Ein weiteres Anliegen ist die stärkere Integration von Lehre und Forschung, die gerade in Dortmund im Bioingenieurwesen sehr erfolgreich ist. Mein Wunsch ist auch, mehr Lehrangebote mit ausländischen Partnerinstituten anzubieten.

Ein sehr persönliches Anliegen ist es die Pharmazeutische Technologie und Verfahrenstechnik als Schwerpunkt stärker in den Studiengängen zu etablieren. Unsere Fakultät an der TU Dortmund wäre in Deutschland die erste Universität mit dieser pharmazeutisch-ingenieurwissenschaftlichen Ausrichtung, die in der Pharmaindustrie stark nachgefragt sind.

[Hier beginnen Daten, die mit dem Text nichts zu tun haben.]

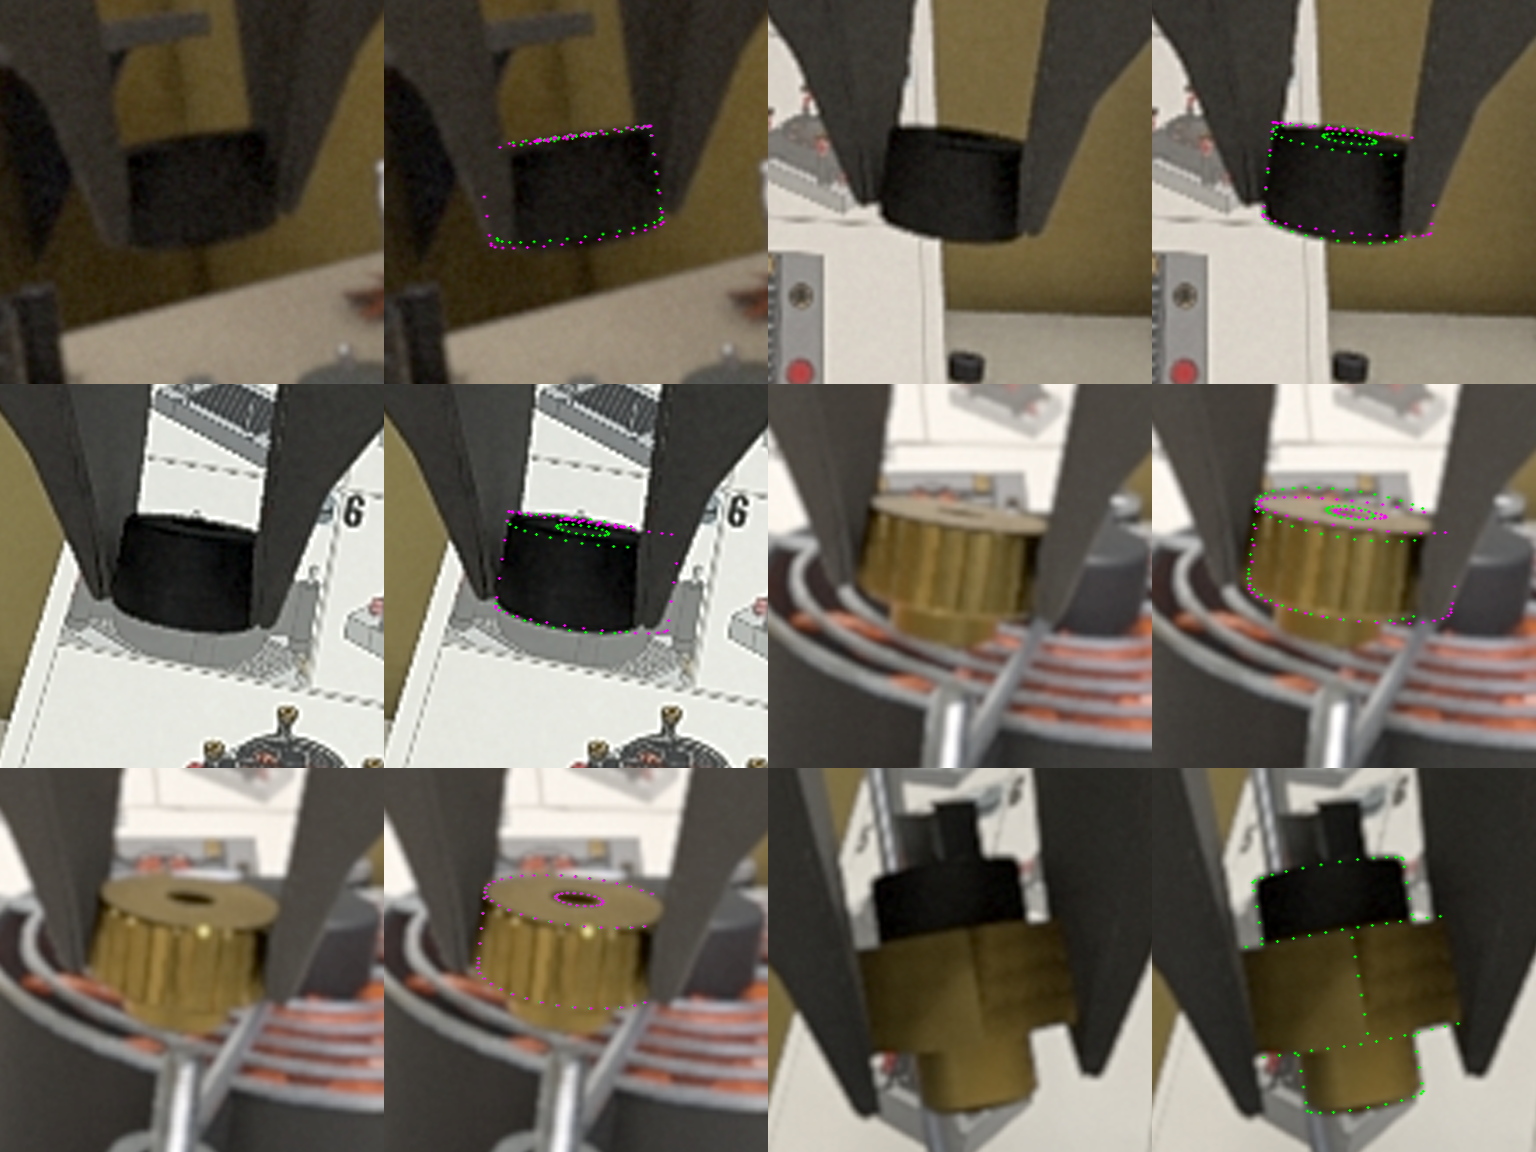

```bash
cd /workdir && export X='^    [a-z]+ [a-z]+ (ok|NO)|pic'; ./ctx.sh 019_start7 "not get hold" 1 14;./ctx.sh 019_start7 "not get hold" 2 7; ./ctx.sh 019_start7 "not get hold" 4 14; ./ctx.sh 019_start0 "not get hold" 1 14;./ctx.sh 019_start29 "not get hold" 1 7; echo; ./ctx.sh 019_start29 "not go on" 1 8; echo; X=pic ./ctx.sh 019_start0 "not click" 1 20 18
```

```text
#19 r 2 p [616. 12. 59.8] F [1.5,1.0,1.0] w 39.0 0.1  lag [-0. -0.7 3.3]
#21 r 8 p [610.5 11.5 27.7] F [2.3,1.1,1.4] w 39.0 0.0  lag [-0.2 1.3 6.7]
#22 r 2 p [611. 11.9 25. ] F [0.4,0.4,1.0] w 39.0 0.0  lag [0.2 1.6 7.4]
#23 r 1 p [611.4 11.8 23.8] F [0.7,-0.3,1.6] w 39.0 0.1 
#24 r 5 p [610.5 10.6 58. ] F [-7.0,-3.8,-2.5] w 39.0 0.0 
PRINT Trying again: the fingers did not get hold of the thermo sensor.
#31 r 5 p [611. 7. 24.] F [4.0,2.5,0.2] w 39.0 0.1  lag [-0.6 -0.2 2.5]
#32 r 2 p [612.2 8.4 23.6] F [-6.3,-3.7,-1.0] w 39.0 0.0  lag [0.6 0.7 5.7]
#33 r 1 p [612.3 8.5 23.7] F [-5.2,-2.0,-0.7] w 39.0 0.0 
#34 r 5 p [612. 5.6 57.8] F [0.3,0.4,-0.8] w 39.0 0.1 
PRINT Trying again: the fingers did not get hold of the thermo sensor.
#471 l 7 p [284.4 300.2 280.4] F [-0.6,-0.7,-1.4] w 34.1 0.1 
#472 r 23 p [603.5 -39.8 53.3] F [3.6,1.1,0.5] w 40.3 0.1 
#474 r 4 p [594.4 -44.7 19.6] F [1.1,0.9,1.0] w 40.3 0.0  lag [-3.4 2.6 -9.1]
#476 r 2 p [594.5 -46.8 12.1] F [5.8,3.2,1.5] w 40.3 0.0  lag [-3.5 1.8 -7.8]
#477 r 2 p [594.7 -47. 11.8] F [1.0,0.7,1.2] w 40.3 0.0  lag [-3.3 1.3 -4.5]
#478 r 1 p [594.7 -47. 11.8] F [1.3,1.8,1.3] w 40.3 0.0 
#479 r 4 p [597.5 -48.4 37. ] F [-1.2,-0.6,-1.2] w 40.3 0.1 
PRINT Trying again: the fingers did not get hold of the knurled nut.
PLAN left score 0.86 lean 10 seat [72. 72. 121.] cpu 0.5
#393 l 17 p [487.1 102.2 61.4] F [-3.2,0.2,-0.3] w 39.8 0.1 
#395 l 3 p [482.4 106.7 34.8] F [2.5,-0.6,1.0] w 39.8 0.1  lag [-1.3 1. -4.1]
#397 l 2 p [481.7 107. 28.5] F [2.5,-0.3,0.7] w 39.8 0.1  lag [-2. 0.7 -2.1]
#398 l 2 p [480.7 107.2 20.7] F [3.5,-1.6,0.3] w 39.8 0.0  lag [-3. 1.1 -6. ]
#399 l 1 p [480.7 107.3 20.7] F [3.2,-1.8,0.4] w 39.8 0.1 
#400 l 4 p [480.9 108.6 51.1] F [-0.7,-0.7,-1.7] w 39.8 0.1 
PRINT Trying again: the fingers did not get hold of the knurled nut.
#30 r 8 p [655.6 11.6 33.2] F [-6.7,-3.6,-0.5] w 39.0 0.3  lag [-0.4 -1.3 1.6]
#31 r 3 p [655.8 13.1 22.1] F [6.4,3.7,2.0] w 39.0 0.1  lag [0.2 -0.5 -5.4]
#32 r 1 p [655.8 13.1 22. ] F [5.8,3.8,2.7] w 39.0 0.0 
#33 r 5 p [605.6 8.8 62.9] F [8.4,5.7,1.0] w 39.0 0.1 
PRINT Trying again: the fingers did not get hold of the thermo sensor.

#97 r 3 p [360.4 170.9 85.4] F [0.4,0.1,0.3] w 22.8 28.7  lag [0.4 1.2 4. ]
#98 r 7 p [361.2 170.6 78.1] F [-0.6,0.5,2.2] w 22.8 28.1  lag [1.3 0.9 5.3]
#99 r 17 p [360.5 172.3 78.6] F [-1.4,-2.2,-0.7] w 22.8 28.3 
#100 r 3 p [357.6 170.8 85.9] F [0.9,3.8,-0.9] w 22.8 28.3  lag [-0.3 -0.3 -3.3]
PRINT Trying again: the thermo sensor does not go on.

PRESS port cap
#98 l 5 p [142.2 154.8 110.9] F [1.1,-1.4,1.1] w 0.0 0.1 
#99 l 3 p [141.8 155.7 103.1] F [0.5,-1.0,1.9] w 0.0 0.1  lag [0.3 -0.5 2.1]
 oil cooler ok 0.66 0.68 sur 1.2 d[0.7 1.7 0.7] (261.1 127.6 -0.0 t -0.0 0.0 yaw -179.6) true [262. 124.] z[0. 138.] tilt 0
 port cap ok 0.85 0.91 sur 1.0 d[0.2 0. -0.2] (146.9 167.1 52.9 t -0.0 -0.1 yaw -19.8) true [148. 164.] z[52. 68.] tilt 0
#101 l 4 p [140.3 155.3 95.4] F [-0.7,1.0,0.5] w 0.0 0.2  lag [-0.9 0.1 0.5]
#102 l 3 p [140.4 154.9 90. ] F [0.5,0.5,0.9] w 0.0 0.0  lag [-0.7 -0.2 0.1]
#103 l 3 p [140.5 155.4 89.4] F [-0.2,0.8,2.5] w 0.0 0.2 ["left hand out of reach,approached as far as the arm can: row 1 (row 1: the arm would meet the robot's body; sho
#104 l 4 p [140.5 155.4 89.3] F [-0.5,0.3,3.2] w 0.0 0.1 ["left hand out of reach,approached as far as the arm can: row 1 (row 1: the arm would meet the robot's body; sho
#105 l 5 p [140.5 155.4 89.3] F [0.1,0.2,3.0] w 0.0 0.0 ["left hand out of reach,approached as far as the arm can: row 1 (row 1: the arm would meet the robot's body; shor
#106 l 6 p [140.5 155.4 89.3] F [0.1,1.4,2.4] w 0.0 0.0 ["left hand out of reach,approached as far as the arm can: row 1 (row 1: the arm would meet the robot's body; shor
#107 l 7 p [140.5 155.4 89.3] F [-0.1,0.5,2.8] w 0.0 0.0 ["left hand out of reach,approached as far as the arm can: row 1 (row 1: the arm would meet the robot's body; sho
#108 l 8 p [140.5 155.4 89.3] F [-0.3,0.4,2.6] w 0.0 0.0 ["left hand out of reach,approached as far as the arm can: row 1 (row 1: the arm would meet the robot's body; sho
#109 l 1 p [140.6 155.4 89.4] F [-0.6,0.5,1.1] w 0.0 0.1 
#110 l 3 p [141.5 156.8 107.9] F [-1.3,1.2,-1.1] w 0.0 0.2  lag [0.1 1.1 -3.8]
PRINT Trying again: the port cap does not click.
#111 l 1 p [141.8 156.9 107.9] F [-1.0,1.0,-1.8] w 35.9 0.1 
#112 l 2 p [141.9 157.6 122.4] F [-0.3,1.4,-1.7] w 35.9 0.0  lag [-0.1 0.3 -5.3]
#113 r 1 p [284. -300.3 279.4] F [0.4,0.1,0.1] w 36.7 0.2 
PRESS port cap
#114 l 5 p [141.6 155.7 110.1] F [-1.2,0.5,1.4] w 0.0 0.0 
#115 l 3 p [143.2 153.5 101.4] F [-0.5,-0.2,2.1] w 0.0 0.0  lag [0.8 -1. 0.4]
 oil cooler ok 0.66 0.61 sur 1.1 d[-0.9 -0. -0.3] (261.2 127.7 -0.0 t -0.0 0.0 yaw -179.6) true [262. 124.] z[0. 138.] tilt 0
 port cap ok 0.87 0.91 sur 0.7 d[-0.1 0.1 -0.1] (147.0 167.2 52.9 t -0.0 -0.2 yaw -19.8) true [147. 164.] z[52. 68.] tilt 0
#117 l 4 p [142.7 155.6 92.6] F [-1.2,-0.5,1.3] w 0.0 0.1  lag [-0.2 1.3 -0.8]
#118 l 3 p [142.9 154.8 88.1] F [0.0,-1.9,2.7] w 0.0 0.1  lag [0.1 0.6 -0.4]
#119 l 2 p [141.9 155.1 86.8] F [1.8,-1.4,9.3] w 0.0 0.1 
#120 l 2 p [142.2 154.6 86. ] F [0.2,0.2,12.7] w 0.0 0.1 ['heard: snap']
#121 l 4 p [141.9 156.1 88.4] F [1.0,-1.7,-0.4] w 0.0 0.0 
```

Wie wird die Zusammenarbeit mit den Studierenden laufen?

Wie mein Vorgänger möchte ich für die Belange der Studenten ansprechbar sein. Neben unseren Gesprächen in der LUST Kommission möchte ich aber auch für die oder den einzelne/n Studentin oder Studenten als Ansprechpartner zur Verfügung stehen, um persönliche Fragen für die eigene Studienplanung zu beantworten.

Was wünschen Sie sich als Studiendenkan?

Ich wünsche mir, dass wir in dem bisher sehr angenehmen Klima zwischen Studenten und Lehrenden weiterhin eine gute Basis haben Probleme offen anzusprechen und Lösungen zu finden.

Danke und viel Erfolg für Ihre Arbeit! (Die Fragenb stellte KLS.)